Хроники | страница 30
В международных новостях Пикассо в семьдесят девять лет женился на тридцатипятилетней модели. Ничего себе. Пикассо не просто шлялся по запруженным толпой тротуарам. Жизнь мимо него еще не протекла. Пикассо раздробил мир искусства и напрочь его расколол. Он был революционером. Мне тоже хотелось таким стать.

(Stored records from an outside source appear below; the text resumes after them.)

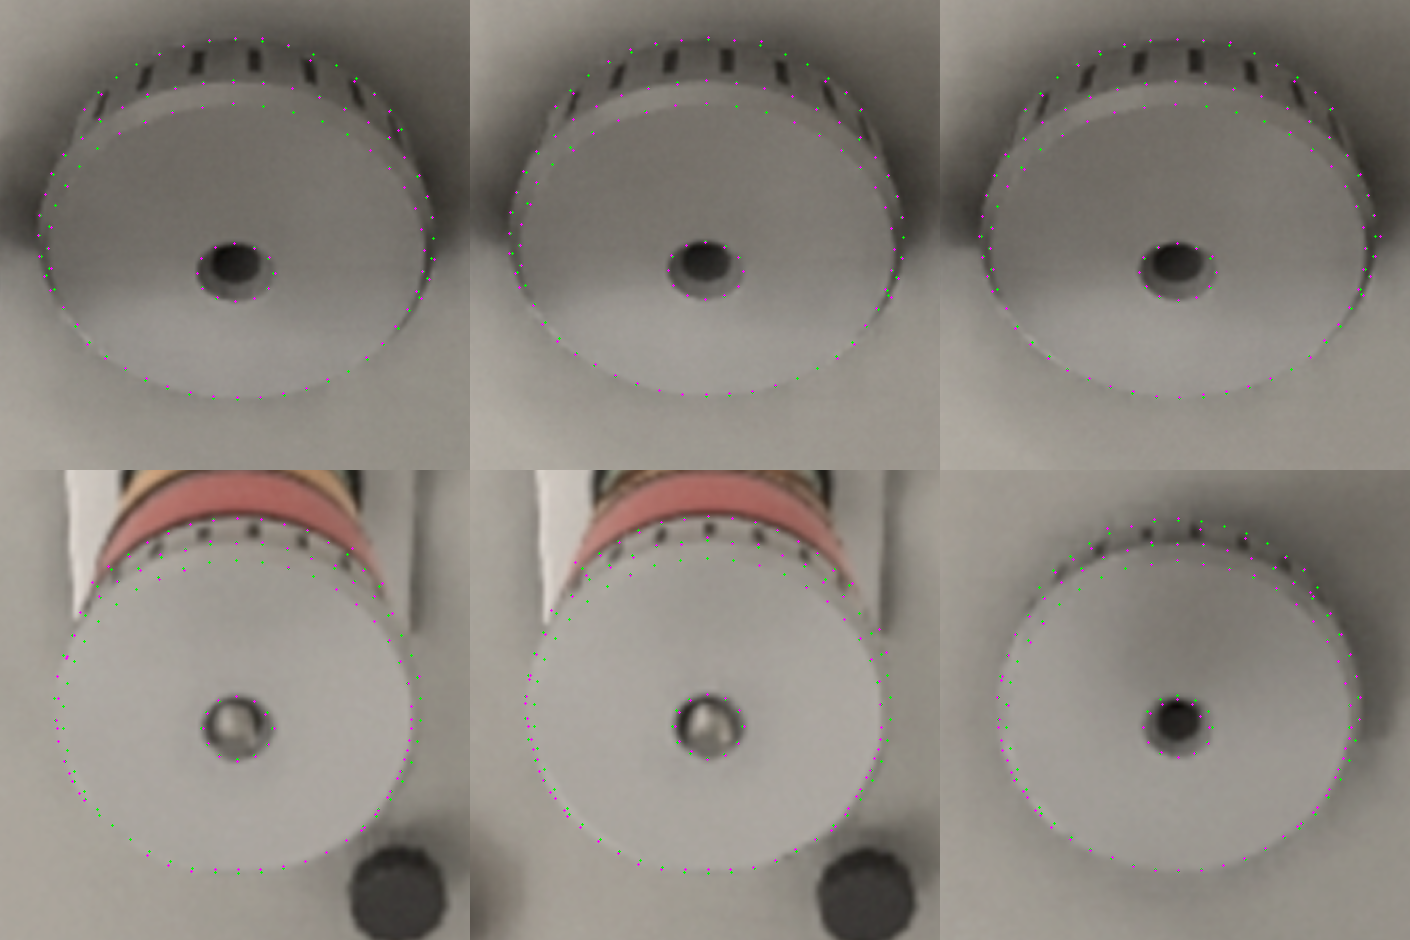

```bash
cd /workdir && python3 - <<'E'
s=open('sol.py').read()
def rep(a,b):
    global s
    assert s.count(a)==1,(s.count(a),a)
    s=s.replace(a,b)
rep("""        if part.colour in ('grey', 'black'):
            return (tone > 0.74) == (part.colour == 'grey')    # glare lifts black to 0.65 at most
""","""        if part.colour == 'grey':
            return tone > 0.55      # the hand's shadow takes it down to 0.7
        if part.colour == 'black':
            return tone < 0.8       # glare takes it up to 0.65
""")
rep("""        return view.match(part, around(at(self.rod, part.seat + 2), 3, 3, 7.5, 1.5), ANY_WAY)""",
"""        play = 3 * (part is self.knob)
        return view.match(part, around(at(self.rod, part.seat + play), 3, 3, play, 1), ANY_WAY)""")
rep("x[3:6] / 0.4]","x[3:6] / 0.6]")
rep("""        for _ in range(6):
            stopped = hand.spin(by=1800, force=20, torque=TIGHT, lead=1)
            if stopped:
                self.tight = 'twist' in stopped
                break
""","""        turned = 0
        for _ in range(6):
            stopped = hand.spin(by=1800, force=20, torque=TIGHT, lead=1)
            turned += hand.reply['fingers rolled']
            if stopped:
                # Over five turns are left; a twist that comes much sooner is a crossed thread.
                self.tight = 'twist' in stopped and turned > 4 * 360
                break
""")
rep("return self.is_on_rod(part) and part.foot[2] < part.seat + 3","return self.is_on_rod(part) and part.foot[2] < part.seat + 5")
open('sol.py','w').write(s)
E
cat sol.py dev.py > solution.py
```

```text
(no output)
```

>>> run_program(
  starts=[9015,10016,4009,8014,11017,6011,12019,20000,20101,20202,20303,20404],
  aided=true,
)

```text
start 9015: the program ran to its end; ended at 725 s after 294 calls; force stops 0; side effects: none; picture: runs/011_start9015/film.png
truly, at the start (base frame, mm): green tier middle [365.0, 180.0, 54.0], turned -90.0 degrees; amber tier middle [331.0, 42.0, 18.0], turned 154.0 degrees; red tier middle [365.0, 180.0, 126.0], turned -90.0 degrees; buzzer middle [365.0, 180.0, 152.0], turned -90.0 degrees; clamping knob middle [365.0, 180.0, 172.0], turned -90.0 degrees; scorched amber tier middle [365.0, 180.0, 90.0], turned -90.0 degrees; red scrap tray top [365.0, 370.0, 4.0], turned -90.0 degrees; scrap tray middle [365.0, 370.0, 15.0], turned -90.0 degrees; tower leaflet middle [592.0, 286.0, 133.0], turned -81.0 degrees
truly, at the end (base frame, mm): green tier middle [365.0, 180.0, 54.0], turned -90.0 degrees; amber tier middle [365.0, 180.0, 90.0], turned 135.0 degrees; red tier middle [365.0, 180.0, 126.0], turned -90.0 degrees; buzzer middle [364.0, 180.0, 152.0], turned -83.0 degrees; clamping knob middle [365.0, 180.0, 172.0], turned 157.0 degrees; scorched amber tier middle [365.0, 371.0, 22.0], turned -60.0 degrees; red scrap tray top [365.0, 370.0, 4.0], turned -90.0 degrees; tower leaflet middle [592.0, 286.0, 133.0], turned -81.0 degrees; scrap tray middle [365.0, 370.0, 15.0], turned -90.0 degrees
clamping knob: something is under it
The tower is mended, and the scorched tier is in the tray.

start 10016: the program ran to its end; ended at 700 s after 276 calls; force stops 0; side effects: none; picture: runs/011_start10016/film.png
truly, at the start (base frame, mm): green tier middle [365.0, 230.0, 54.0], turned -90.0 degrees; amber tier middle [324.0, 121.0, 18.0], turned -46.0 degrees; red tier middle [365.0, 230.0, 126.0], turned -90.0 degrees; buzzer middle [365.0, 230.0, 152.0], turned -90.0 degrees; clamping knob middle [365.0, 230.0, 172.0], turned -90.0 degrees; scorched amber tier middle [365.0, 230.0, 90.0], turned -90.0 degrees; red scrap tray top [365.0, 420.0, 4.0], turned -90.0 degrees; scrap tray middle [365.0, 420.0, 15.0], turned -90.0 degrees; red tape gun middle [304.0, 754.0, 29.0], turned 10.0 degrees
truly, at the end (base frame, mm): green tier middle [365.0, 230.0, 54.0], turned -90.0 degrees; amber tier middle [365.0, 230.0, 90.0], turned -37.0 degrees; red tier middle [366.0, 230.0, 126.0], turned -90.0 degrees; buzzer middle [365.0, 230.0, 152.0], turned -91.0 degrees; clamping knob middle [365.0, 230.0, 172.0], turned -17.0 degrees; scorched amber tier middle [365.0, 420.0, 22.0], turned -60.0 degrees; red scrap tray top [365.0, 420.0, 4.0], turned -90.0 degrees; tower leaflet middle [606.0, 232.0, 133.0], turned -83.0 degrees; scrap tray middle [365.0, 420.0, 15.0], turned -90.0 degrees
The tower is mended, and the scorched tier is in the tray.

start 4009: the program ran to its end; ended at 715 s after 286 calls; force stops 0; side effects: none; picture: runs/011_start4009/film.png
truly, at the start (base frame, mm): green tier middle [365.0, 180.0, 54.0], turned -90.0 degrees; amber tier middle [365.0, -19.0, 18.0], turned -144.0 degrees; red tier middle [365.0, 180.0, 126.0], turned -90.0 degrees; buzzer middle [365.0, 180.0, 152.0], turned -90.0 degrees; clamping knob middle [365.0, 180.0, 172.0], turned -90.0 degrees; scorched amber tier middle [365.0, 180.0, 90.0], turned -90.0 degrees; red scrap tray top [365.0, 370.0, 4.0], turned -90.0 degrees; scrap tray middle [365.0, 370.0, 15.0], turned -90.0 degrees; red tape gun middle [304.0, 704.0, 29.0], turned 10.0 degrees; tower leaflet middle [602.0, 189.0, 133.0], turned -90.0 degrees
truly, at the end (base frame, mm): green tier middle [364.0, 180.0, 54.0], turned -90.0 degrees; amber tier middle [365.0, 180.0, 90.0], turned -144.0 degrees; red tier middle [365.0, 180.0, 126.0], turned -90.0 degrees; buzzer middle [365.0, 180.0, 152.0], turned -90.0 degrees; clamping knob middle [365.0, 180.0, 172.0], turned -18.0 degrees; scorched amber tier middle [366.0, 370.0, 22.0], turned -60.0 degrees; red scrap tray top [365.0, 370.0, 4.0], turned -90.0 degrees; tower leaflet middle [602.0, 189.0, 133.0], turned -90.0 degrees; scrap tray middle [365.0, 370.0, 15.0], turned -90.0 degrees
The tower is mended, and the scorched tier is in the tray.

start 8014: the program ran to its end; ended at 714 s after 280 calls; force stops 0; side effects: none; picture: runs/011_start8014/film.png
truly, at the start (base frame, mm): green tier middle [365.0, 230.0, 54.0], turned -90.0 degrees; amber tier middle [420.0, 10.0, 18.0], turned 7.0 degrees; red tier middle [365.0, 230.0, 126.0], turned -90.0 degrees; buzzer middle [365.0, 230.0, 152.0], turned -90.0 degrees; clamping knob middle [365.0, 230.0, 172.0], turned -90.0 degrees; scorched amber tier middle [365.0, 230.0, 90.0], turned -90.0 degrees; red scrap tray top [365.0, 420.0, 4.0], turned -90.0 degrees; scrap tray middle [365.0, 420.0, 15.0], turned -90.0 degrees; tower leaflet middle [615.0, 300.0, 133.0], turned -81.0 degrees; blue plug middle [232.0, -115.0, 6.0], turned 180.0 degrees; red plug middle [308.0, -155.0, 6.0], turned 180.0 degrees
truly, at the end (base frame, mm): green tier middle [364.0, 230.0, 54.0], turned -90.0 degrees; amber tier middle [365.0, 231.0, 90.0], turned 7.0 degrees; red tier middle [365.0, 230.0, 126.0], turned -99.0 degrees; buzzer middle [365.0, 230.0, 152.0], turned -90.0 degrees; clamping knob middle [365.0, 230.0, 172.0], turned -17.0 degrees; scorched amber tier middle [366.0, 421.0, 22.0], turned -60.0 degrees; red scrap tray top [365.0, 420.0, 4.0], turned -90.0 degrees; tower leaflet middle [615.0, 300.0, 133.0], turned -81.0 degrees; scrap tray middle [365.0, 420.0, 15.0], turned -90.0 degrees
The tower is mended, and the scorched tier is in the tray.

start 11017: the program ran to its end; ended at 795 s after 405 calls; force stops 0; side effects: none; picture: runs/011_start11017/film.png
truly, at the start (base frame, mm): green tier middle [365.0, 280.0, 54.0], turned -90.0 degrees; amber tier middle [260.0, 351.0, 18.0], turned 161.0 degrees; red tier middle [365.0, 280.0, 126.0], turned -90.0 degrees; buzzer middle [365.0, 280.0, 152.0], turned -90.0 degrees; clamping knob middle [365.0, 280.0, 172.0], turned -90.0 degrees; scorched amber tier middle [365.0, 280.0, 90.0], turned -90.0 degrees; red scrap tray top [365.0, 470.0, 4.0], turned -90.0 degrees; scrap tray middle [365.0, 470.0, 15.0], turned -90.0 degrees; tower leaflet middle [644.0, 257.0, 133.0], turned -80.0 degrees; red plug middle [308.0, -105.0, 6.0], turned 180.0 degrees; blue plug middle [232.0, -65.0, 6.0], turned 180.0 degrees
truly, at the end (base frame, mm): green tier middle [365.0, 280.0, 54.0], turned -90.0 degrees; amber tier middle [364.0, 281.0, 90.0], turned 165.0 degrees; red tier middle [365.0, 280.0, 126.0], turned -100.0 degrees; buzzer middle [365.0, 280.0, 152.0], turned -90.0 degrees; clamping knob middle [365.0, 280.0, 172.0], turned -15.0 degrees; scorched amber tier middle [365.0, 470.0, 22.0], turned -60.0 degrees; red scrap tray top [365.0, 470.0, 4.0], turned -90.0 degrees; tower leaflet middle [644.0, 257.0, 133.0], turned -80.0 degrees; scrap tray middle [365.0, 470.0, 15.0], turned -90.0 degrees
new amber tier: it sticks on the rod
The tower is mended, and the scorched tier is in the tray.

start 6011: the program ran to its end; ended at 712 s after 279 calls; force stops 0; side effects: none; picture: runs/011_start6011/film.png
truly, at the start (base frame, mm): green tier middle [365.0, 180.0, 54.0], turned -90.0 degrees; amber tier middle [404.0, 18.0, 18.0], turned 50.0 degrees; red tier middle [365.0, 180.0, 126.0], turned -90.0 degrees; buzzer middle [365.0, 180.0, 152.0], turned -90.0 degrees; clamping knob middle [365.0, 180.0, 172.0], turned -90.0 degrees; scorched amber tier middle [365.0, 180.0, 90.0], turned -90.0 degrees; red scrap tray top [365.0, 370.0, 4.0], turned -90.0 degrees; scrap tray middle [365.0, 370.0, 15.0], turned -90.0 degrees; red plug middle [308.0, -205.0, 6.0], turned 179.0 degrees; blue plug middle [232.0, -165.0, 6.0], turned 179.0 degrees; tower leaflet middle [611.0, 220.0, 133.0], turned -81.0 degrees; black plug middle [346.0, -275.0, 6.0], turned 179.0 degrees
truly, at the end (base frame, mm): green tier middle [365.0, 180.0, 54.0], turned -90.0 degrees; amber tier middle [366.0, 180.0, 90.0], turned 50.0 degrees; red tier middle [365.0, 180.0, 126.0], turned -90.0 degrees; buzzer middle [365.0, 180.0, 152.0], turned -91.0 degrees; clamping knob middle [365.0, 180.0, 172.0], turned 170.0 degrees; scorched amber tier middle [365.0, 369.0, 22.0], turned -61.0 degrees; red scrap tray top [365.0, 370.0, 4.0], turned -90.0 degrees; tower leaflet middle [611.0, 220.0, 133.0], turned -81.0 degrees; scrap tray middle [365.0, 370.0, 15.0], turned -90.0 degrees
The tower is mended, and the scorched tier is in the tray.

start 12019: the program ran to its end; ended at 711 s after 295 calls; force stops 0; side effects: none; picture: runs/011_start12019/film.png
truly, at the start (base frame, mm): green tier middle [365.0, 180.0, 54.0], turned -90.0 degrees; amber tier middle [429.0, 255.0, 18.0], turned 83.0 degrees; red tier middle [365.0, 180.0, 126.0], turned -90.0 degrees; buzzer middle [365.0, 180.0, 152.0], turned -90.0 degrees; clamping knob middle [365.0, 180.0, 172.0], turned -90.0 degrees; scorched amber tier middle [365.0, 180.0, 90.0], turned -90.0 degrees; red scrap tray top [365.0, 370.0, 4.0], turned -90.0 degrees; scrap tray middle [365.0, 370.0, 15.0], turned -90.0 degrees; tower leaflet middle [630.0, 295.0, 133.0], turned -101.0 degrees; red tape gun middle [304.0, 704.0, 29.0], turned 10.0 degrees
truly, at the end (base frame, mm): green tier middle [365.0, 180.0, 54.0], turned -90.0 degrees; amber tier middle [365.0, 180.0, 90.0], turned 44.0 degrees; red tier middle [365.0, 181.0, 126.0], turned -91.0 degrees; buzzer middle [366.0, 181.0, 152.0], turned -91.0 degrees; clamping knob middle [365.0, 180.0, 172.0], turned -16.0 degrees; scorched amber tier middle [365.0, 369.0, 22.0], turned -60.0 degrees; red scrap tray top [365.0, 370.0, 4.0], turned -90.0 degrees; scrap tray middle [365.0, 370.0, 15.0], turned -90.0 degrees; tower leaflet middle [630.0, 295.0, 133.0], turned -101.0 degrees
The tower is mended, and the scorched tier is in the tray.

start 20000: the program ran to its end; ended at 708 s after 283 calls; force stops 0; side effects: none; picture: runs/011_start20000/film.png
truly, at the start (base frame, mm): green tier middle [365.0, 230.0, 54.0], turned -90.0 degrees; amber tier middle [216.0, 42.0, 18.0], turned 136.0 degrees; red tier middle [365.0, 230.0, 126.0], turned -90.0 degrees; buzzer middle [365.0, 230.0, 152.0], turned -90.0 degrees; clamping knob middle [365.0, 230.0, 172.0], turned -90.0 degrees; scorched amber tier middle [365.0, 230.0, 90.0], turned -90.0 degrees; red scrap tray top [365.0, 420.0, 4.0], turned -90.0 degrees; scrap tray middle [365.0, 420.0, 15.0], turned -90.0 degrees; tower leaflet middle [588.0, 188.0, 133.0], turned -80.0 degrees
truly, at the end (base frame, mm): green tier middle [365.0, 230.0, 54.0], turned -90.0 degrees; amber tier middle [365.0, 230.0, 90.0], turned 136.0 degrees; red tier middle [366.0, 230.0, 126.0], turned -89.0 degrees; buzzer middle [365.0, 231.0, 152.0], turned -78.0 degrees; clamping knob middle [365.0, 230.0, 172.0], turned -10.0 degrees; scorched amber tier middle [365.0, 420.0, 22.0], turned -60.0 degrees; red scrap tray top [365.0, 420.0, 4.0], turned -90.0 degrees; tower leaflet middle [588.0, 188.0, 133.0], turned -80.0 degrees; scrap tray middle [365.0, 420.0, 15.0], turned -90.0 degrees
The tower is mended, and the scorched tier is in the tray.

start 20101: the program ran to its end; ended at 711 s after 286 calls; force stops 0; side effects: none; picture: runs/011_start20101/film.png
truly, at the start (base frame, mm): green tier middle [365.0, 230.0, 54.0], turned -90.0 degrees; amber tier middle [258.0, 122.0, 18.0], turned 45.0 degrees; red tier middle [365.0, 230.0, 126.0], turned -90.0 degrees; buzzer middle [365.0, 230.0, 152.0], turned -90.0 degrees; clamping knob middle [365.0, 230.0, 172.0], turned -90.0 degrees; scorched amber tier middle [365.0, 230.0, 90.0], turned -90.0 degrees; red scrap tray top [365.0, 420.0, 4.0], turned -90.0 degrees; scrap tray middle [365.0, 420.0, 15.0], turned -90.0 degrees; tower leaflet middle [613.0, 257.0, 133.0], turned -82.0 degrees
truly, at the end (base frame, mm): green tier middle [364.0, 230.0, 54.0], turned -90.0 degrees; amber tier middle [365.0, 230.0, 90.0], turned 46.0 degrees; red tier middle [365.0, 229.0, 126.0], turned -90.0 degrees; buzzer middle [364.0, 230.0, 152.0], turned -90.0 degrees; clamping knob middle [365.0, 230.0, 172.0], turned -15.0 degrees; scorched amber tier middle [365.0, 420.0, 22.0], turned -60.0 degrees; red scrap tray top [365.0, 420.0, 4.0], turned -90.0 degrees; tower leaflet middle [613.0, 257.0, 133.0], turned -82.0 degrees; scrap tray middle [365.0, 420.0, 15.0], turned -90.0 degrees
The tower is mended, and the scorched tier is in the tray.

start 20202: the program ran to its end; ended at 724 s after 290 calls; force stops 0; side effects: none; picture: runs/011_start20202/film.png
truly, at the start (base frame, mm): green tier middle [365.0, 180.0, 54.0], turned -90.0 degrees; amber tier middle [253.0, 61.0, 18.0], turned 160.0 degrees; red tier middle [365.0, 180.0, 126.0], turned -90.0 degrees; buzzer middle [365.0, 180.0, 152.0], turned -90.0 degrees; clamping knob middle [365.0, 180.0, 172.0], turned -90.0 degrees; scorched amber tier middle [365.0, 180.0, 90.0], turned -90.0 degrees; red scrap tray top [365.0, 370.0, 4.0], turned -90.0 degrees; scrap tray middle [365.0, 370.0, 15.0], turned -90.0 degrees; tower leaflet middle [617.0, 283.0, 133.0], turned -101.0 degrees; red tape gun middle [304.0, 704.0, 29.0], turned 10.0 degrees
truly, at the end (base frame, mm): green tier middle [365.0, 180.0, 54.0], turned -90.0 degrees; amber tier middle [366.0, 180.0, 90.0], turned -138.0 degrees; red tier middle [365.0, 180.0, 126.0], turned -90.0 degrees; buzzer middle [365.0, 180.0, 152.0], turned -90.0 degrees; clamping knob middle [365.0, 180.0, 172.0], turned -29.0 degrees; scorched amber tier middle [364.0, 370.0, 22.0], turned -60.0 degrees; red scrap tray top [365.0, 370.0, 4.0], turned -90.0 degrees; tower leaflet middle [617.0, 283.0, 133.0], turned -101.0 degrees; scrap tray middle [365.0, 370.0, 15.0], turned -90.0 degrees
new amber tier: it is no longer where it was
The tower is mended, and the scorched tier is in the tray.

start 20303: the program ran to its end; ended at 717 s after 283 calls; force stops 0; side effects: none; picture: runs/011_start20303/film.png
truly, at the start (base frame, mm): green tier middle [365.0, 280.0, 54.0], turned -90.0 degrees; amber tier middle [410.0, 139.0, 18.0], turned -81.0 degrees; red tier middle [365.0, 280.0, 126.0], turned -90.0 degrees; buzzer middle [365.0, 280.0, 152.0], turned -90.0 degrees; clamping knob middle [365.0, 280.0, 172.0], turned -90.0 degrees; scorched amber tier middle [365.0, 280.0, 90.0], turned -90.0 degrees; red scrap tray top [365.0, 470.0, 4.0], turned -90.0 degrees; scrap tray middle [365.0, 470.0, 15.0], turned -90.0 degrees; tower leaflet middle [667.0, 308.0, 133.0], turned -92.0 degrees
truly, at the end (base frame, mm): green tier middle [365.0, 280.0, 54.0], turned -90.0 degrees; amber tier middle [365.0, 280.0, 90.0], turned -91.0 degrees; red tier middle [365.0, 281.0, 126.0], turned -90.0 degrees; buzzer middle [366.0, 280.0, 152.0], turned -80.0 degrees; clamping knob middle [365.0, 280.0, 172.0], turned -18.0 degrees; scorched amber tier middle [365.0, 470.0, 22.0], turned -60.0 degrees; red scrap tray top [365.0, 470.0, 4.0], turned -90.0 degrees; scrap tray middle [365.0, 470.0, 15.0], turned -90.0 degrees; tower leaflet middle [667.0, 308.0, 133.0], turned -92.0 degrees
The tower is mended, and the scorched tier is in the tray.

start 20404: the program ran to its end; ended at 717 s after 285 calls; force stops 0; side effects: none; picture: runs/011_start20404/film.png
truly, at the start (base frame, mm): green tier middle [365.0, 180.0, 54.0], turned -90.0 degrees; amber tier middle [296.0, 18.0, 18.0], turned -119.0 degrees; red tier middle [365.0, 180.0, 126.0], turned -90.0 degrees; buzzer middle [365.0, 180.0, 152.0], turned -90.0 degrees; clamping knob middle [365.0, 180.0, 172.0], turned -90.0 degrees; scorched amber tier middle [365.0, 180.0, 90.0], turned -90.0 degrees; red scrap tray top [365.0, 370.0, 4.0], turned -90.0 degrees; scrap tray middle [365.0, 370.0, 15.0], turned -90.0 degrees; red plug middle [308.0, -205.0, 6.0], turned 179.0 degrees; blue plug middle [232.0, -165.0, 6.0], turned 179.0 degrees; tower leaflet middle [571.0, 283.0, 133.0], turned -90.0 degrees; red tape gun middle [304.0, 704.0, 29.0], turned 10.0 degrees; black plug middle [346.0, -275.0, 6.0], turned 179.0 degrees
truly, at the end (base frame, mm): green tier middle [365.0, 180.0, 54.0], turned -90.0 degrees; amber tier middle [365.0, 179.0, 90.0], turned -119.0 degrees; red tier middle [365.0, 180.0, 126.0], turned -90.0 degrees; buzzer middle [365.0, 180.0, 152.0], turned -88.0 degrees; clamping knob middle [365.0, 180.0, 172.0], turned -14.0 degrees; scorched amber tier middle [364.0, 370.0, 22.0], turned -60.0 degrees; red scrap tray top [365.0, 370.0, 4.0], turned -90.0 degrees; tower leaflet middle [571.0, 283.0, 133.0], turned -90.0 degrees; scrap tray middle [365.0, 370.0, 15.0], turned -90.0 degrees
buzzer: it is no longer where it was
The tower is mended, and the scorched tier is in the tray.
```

В Деревне на 12-й улице был художественный кинотеатр, где показывали иностранные фильмы – французские, итальянские, немецкие. Логично, если вдуматься, поскольку даже сам Алан Ломакс, великий фольклорный архивист, где-то сказал, что, если хотите выбраться из Америки, поезжайте в Гринвич-Виллидж. Я посмотрел там пару итальянских фильмов Феллини – один назывался «La Strada»[38], что означает «Улица», другой – «La Dolce Vita»[39]. Про парня, который продает свою душу и становится охотником за сплетнями. Будто жизнь в карнавальном зеркале, только там не показывали никаких цирковых уродцев – обычные люди, только по-уродски. Я смотрел, не отрываясь и думая, что никогда его больше не увижу. Один из актеров, Ивен Джоунз, также был драматургом, и через несколько лет я с ним познакомился, когда поехал в Лондон играть в пьесе, которую он написал. При встрече я сразу понял, что лицо у него знакомое. Лиц я никогда не забываю.
А в Америке многое менялось. Социологи говорили, что у телевидения – смертоносные намерения, оно уничтожает разум и воображение молодежи, ее объем внимания неуклонно снижается. Может, и так, но трехминутная песня делает то же самое. Симфонии и оперы невероятно длинны, однако публика никогда не теряется в них и следит за развитием сюжета без проблем. А в трехминутной песне слушателю не нужно помнить то, что было двадцать или даже десять минут назад. Нечего не с чем связывать. Нечего помнить. Многие песни, которые пел я, действительно были длинными – ну, не такими, как опера или симфония, но все равно длинными; по крайней мере, в смысле текстов. В «Томе Джоуде»[40] было по меньшей мере шестнадцать куплетов, в «Барбаре Аллен»[41] – около двадцати. «Светловолосая Эллендер», «Лорд Ловелл», «Малютка Мэтти Гроувз»[42] и прочие тянулись просто бесконечно, и меня совсем не напрягало запоминать и петь эти истории.
Я отучился от привычки мыслить короткими песенными циклами и начал читать поэмы все длиннее – проверял, смогу ли запомнить то, что было в начале. Я тренировал для этого мозг, отбросил мрачные пристрастия и научился успокаиваться. Прочел весь «Дон Жуан» лорда Байрона и с начала до самого конца не терял сосредоточенности. И еще «Кубла Хан» Кольриджа. Я стал загружать мозги всевозможными глубокими поэмами. Словно до этого долго тащил пустой фургон, а теперь он заполняется, и тянуть мне придется сильнее. Такое ощущение, будто я возвращаюсь с дальнего выгона. В других смыслах я тоже менялся. То, что на меня действовало раньше, теперь действовать перестало. Меня не слишком заботили люди, их мотивы. Мне больше не было нужды пристально исследовать всякого незнакомца, что приближался ко мне.